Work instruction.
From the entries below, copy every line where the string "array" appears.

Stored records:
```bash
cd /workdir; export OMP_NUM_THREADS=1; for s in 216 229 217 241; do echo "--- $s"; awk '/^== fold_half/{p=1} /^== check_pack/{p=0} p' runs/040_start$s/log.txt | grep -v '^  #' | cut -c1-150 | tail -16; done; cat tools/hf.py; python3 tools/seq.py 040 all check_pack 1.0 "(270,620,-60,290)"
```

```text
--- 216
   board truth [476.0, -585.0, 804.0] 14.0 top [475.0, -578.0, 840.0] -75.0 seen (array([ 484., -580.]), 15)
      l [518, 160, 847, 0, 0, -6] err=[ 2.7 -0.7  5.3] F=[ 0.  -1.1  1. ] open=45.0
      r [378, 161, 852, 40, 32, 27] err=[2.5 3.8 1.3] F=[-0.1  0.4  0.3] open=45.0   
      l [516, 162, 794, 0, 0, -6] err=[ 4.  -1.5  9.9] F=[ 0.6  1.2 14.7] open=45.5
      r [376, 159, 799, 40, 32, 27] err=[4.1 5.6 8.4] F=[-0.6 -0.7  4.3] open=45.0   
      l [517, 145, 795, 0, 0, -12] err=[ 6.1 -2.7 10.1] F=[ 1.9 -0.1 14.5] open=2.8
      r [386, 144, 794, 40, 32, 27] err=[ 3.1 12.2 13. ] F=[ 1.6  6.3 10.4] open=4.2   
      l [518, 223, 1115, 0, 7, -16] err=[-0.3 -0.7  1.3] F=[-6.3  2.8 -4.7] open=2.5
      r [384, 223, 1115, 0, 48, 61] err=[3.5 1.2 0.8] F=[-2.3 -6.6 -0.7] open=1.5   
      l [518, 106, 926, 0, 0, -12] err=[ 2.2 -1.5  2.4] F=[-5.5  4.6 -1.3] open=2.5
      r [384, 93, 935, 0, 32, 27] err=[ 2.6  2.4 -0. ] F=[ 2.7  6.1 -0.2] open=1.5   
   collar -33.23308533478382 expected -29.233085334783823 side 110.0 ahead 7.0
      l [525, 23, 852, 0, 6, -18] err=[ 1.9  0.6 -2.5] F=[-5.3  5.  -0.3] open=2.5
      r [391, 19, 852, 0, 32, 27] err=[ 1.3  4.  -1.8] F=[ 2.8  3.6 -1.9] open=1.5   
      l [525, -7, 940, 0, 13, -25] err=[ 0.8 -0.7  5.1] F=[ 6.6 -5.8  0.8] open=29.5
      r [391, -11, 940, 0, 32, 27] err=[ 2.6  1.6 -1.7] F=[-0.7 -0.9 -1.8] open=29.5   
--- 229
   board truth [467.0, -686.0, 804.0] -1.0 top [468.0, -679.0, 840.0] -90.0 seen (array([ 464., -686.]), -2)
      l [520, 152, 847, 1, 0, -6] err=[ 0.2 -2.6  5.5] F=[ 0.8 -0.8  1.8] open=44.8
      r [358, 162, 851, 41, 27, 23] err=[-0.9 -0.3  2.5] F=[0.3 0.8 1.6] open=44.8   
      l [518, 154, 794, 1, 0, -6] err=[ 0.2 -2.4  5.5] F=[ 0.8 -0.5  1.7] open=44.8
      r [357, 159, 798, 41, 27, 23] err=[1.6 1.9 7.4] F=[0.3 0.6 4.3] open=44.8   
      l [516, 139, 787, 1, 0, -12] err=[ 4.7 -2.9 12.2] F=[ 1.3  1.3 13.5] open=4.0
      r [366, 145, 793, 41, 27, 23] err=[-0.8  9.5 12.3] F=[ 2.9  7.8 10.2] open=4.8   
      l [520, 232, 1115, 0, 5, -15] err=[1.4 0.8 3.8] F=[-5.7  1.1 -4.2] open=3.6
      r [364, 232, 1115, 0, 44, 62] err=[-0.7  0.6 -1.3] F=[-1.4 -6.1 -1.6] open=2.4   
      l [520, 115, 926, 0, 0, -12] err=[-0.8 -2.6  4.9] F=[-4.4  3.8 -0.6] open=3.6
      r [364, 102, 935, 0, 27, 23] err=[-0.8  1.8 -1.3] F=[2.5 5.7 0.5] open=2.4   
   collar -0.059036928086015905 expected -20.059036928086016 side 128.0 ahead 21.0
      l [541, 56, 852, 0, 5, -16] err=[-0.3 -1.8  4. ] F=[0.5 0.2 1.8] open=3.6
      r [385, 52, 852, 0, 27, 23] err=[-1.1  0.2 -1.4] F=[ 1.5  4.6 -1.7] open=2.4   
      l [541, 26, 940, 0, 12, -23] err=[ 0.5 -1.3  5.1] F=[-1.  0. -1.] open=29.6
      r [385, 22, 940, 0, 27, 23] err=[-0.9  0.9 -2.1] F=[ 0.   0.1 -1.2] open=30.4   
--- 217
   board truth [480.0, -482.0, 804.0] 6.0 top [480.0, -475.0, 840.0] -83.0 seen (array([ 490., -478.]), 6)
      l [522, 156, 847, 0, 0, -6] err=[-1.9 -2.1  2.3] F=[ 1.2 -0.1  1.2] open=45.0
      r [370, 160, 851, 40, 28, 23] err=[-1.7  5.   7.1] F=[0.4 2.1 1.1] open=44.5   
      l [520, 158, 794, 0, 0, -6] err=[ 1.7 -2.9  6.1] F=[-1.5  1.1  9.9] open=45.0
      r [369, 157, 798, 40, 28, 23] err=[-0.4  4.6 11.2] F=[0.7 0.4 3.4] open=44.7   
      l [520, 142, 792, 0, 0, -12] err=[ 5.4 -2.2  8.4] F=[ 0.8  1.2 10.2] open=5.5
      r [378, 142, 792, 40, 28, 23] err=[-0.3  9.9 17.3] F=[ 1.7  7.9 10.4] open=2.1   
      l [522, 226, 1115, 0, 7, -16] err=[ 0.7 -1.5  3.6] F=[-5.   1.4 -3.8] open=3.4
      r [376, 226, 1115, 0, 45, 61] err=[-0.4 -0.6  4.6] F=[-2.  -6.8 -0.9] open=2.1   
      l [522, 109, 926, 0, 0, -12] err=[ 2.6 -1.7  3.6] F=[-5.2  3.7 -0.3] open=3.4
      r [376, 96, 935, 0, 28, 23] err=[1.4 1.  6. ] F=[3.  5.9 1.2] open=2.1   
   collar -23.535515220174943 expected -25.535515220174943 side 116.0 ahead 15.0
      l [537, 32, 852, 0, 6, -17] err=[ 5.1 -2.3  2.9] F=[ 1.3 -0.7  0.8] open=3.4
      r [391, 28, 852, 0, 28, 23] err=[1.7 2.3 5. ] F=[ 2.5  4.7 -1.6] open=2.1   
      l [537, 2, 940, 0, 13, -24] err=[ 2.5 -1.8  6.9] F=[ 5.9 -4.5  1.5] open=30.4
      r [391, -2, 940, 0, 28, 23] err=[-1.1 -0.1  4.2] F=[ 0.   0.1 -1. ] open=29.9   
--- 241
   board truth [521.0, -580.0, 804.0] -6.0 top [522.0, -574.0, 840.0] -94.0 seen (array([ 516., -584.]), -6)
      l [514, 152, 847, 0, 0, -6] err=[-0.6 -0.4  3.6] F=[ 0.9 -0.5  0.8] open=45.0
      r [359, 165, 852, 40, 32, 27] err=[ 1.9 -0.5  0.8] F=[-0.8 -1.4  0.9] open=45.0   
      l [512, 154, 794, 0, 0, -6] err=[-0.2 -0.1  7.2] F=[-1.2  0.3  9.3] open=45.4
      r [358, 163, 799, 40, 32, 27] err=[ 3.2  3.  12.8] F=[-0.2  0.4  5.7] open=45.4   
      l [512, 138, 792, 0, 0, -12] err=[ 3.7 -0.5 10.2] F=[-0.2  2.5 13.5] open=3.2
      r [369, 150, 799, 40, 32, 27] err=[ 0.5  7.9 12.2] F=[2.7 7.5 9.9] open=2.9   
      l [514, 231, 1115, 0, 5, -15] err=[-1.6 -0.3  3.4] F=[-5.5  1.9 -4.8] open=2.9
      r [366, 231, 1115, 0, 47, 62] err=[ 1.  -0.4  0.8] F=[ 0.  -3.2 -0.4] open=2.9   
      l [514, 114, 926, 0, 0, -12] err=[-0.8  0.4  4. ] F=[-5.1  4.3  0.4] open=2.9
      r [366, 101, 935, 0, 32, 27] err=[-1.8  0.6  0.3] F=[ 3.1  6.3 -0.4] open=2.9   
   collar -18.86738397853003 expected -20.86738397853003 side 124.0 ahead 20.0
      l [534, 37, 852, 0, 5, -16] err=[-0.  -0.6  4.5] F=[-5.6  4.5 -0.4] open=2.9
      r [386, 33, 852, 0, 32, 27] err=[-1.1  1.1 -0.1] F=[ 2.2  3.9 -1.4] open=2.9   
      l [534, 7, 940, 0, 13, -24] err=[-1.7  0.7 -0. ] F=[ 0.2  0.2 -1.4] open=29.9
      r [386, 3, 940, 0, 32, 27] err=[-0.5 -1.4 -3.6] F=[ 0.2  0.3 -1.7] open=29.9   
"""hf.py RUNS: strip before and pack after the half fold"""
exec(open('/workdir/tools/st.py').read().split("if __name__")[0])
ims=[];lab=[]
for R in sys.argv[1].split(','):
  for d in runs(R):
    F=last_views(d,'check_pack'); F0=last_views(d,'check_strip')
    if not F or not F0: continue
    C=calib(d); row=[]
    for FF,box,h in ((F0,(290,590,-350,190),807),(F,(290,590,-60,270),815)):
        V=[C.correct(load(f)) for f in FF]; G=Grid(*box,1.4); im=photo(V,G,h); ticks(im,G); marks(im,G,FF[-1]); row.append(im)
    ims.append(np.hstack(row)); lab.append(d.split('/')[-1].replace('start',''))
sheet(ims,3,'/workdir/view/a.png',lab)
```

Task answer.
   board truth [476.0, -585.0, 804.0] 14.0 top [475.0, -578.0, 840.0] -75.0 seen (array([ 484., -580.]), 15)
   board truth [467.0, -686.0, 804.0] -1.0 top [468.0, -679.0, 840.0] -90.0 seen (array([ 464., -686.]), -2)
   board truth [480.0, -482.0, 804.0] 6.0 top [480.0, -475.0, 840.0] -83.0 seen (array([ 490., -478.]), 6)
   board truth [521.0, -580.0, 804.0] -6.0 top [522.0, -574.0, 840.0] -94.0 seen (array([ 516., -584.]), -6)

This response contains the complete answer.